Die Musik von Andreas Paragioudakis gab den Rhythmus vor und er sorgte auch dafür, dass nach dem Briefing ein Moment der Stille entstand, in dem sich die Teilnehmenden auf die dort präsentierten Fragen einlassen konnten. Bei der Nachbesprechung wurden erste Rückmeldungen zum eben Erlebten gesammelt, und die Begeisterung sprudelte nur so aus den Leuten heraus. Nach so viel Herzöffnung ganz unbekannten Menschen gegenüber entstand eine besondere Atmosphäre. Den Abschluss machte Bereichsleiter Harald Panzenböck, der etwas tiefer in die Arbeitsprojekte blicken ließ und auch die politischen Rahmenbedingungen beschrieb, um zu erläutern, wie der erste Arbeitsmarkt für Menschen mit Sprachbarrieren, gesundheitlichen Einschränkungen, einem gewissen Alter oder Suchtthematik wirklich aussieht. Was die Schaffung eines dauerhaften dritten Arbeitsmarktes bedeutet würde, erfuhren die Gäste aus erster Hand von den Leuten, die sich vor der neuerlichen Arbeitslosigkeit fürchteten, denn die AMS-Angebote der Arbeitsprojekte sind immer zeitlich begrenzt. Es gab im Anschluss bei Getränken und Pizza noch lange weiterführende Gespräche mit strahlenden Gesichtern und der Gewissheit, dass dieses Speak-Dating nicht das letzte war – die Sensibilisierung ist ein wesentlicher Aspekt in der Lobbyarbeit, die Kaplan Bonetti für die Menschen am Rand der Gesellschaft leistet.

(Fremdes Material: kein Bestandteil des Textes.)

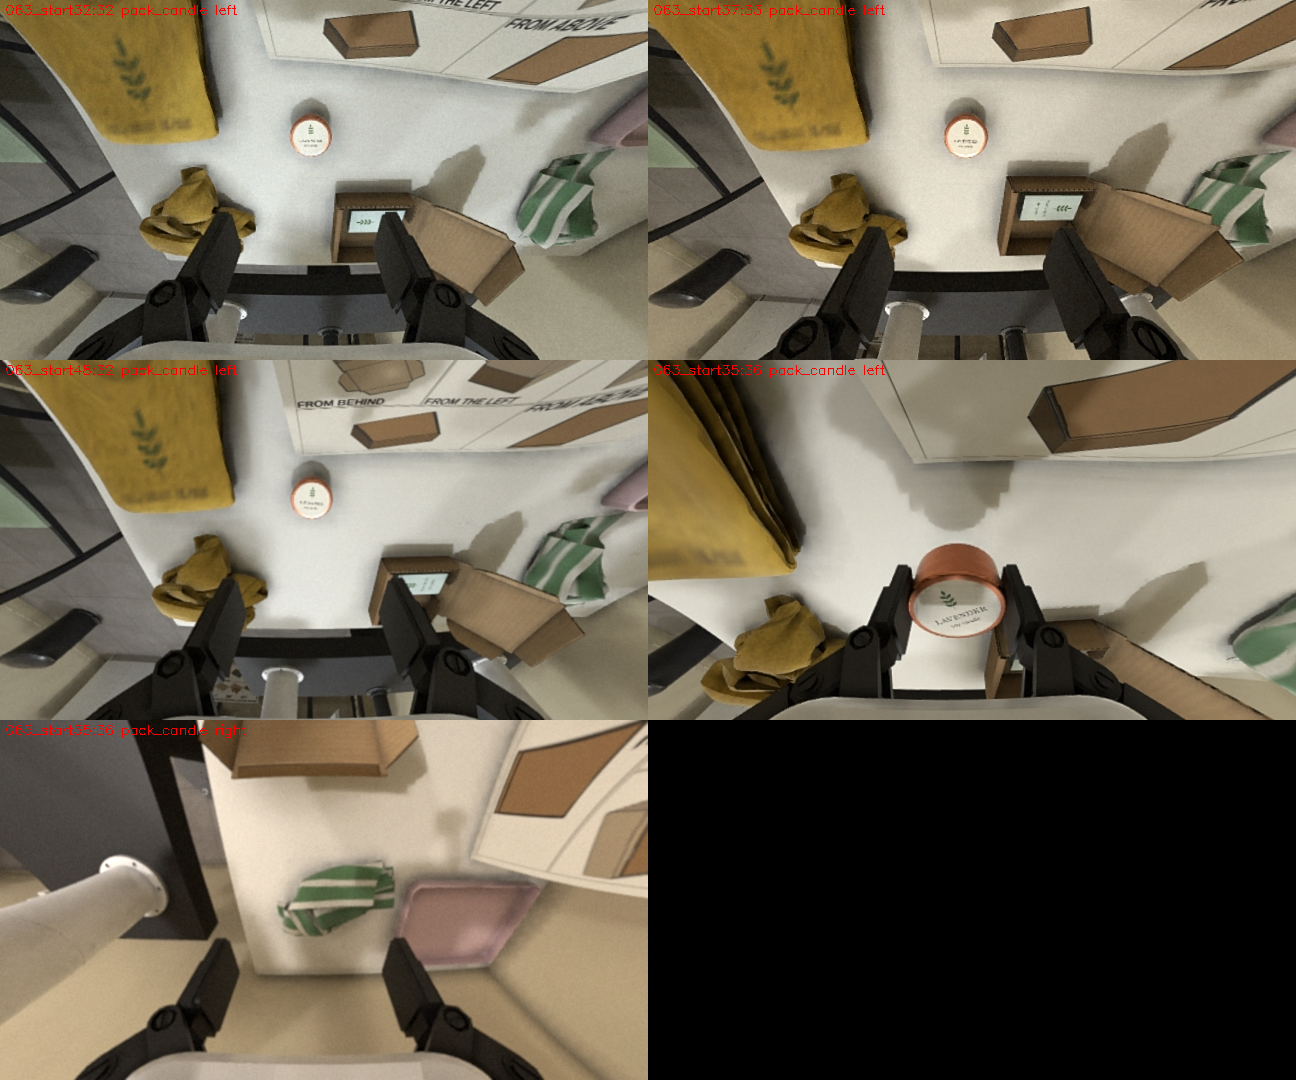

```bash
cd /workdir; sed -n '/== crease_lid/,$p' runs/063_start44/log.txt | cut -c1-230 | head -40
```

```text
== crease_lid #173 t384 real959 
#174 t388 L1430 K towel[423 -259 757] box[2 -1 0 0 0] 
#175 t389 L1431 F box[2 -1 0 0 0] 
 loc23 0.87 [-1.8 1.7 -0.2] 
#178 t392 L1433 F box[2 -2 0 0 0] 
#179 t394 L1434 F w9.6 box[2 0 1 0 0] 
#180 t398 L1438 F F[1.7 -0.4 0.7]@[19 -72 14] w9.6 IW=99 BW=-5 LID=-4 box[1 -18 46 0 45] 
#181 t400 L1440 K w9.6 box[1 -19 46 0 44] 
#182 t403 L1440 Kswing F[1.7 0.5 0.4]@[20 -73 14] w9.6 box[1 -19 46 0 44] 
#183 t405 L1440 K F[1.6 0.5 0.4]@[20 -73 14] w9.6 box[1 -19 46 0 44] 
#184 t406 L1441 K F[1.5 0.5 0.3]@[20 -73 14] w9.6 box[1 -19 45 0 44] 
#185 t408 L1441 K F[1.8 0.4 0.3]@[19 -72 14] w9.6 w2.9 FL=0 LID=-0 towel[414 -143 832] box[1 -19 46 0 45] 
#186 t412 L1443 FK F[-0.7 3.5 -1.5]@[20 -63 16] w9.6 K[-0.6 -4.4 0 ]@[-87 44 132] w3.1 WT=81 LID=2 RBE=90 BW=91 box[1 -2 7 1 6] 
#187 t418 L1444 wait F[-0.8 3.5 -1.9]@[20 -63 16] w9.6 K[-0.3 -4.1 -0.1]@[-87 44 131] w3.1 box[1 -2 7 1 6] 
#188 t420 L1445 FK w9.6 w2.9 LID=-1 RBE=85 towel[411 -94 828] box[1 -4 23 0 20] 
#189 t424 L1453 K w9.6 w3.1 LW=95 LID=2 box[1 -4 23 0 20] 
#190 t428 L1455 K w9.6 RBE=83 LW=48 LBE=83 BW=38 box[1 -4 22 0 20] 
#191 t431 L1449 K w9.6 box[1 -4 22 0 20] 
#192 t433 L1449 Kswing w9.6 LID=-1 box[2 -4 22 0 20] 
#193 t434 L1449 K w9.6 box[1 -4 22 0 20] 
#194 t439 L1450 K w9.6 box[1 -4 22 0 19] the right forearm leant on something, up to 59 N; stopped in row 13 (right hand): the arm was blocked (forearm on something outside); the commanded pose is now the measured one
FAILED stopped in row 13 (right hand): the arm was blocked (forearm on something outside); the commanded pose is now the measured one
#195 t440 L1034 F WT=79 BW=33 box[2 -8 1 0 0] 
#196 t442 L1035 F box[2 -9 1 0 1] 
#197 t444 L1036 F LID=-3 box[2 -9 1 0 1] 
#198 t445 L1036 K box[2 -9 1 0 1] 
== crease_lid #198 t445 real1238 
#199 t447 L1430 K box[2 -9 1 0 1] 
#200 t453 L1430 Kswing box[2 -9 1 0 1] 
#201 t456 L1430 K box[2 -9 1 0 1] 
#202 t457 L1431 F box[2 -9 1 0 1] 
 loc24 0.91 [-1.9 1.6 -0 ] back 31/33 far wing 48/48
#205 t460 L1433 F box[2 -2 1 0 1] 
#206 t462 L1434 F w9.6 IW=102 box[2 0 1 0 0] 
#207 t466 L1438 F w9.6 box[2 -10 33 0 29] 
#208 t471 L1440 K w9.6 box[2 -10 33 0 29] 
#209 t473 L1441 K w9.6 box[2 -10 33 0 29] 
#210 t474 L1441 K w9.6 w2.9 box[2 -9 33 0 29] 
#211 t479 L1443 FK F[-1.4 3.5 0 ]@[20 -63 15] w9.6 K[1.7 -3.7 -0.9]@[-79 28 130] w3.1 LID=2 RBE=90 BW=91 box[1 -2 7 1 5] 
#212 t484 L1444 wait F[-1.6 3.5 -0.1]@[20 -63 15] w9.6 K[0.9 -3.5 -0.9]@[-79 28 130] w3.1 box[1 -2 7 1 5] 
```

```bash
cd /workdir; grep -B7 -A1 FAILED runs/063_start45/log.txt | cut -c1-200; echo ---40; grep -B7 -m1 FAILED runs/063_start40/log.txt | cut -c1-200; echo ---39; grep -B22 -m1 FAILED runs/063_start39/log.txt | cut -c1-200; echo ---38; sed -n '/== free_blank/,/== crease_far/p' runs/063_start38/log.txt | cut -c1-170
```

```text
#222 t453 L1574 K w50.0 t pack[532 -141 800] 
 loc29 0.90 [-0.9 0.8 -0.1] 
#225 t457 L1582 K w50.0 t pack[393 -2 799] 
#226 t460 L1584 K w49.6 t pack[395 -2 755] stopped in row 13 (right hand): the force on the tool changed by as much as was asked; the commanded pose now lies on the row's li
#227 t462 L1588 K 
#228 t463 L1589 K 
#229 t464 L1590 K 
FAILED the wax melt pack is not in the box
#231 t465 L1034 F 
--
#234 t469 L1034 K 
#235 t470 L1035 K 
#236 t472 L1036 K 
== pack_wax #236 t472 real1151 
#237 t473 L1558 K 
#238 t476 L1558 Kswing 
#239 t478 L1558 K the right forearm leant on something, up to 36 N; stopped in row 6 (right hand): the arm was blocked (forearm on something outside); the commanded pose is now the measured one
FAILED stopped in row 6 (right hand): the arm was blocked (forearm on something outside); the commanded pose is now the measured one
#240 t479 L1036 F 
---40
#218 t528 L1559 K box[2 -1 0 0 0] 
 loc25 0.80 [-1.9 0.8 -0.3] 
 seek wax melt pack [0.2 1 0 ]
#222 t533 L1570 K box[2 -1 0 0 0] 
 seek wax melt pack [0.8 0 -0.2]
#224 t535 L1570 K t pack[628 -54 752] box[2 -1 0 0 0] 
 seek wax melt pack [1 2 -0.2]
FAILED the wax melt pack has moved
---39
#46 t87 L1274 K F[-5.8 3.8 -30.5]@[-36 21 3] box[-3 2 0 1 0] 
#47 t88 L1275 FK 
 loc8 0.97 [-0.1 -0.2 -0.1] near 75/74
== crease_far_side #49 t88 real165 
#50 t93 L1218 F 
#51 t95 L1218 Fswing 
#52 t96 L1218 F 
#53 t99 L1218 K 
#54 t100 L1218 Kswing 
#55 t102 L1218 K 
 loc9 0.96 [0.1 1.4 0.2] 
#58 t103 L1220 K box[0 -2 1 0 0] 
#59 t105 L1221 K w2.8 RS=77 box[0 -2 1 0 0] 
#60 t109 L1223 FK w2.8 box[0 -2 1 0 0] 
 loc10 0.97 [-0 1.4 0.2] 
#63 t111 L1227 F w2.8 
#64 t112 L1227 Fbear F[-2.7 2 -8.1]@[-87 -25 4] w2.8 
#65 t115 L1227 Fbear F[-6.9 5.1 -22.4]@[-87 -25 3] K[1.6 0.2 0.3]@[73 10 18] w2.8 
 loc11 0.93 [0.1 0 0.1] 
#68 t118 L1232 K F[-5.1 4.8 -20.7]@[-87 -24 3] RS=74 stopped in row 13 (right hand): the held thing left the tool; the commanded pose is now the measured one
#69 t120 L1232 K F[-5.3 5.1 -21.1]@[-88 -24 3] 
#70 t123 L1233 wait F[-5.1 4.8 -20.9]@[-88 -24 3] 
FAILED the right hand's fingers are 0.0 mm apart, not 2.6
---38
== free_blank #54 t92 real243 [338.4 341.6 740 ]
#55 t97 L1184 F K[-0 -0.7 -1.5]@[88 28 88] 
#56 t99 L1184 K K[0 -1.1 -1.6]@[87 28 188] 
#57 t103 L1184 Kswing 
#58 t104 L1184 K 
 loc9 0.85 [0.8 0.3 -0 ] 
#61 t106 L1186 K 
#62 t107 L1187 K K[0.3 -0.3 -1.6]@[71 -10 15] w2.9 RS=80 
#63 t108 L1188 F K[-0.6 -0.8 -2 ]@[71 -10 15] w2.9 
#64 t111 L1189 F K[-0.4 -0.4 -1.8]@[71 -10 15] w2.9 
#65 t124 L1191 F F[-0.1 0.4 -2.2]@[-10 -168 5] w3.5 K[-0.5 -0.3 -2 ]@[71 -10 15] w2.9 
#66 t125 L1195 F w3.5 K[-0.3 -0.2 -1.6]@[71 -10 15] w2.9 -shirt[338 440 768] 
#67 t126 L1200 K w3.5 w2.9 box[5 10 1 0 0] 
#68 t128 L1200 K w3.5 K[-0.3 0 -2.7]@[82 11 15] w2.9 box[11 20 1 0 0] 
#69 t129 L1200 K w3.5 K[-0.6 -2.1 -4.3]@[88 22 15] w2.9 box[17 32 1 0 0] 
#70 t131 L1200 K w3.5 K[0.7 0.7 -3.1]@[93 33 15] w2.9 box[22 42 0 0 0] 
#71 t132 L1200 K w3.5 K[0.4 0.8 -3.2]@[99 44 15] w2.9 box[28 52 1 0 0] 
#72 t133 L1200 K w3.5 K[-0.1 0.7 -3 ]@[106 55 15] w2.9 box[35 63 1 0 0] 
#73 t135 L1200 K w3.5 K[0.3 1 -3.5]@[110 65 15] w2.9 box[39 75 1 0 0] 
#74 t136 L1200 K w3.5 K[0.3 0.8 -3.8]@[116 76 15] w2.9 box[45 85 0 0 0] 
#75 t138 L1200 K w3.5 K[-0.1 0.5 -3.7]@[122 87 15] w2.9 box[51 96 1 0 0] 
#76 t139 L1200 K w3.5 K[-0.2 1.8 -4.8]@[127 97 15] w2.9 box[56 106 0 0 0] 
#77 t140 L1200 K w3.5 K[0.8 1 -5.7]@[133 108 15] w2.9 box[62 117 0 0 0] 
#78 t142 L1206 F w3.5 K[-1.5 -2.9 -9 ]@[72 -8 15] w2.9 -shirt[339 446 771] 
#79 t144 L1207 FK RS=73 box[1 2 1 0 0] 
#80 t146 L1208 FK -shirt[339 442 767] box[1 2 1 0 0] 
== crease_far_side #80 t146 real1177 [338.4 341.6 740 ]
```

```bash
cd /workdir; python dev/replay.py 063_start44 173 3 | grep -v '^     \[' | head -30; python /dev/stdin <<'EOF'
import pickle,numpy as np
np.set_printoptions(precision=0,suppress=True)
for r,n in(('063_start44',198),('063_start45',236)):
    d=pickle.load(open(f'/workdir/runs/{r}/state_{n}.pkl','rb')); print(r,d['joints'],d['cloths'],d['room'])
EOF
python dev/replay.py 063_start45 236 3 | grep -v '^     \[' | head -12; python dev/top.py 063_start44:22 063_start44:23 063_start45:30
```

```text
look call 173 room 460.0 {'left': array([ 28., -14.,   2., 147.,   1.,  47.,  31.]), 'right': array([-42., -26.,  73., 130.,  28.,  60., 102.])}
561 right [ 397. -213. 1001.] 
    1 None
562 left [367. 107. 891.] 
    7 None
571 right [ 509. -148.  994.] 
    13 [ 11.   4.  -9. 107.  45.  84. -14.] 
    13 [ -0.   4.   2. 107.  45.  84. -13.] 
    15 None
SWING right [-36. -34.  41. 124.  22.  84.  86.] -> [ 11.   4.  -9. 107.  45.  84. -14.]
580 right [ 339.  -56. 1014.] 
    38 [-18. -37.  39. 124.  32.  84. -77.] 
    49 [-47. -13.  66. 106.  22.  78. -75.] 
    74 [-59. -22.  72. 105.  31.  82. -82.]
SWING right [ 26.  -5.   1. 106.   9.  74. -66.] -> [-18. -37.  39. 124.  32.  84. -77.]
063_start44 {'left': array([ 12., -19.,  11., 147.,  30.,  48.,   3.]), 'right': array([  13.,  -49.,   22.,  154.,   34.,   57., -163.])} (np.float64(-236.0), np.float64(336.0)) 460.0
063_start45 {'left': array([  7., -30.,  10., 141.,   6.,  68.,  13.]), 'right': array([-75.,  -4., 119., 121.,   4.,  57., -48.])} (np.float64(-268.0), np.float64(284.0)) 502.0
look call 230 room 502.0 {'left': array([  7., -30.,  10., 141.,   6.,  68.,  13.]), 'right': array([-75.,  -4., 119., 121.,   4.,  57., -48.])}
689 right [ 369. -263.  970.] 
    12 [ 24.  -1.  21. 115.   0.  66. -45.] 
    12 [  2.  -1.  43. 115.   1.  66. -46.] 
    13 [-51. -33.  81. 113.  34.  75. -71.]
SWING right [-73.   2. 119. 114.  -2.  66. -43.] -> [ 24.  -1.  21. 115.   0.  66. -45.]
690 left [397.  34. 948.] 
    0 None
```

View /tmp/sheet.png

"Der Redebedarf war groß, fand ich."

 

"12 Minuten sind genau richtig, um danach beim Bier noch weiter zu reden, weil noch nicht alles gesagt wurde."

 

"Was für ein schönes Format!"

 

"Es ist so schwierig, eine Arbeit zu bekommen. Ich würde alles machen."

 

"Für mich ist arbeiten ein Ankommen bei sich selbst – ich möchte bei Bonetti bleiben können bis zur Pensionierung."

 

"Ich bin so dankbar, weil ich in einem Betrieb gelandet bin, in dem die Menschen gesehen werden."

 

"Was ich mitnehme ist, wie wichtig es ist, den Menschen eine Sprache zu geben – der Wert der Arbeit hat für mich einen neuen Stellenwert bekommen, weg von der Lohnarbeit. Arbeit gibt Lebenssinn und Struktur, die sind wichtiger als der Gehalt. Das war mir so nicht bewusst."

 

"Nach dem Gespräch dachte ich: Diese Leute sind schon echt zufrieden, weil alles halbwegs gut ausging. Vielleicht bin ich einfach notorisch unzufrieden, obwohl es mir so gut geht."

 

"Ich fühle mich gebraucht hier, und ich brauche die Arbeit."

 

"Arbeitszeit ist Lebenszeit – deshalb ist es wichtig, eine Tätigkeit mit Sinn zu machen."

 

"Man traut sich selbst nichts mehr zu – man glaubt nicht, dass man es kann und verkauft sich nicht gut."

 

"Ich habe so viel Neues erfahren – du erlebst Leute, mit denen du sonst nie ins Gespräch kommst."

 

"Arbeit ist mehr, als nur etwas zu erledigen. Wenn ich mich auf etwas einlasse, ist es auch Glück."

 

"Ich gehe jetzt mit diesen Fragen heim und stelle sie meinem Papa."

 

"Man ist nicht mehr Teil des Feierabend-Biers. Wenn du arbeitslos bist, hast du nichts zu erzählen, also gehst du da auch nicht mehr hin. Die haben wenig Verständnis für dich und für deine Sorgen – irgendwann ist auch die Garage aufgeräumt und der Tag wird lang."

 

"Mich selbst zu erleben war ebenfalls interessant – ich hätte nie gedacht, dass man so schnell mit einem Fremden in einen tiefen Austausch kommt. So kenne ich mich gar nicht."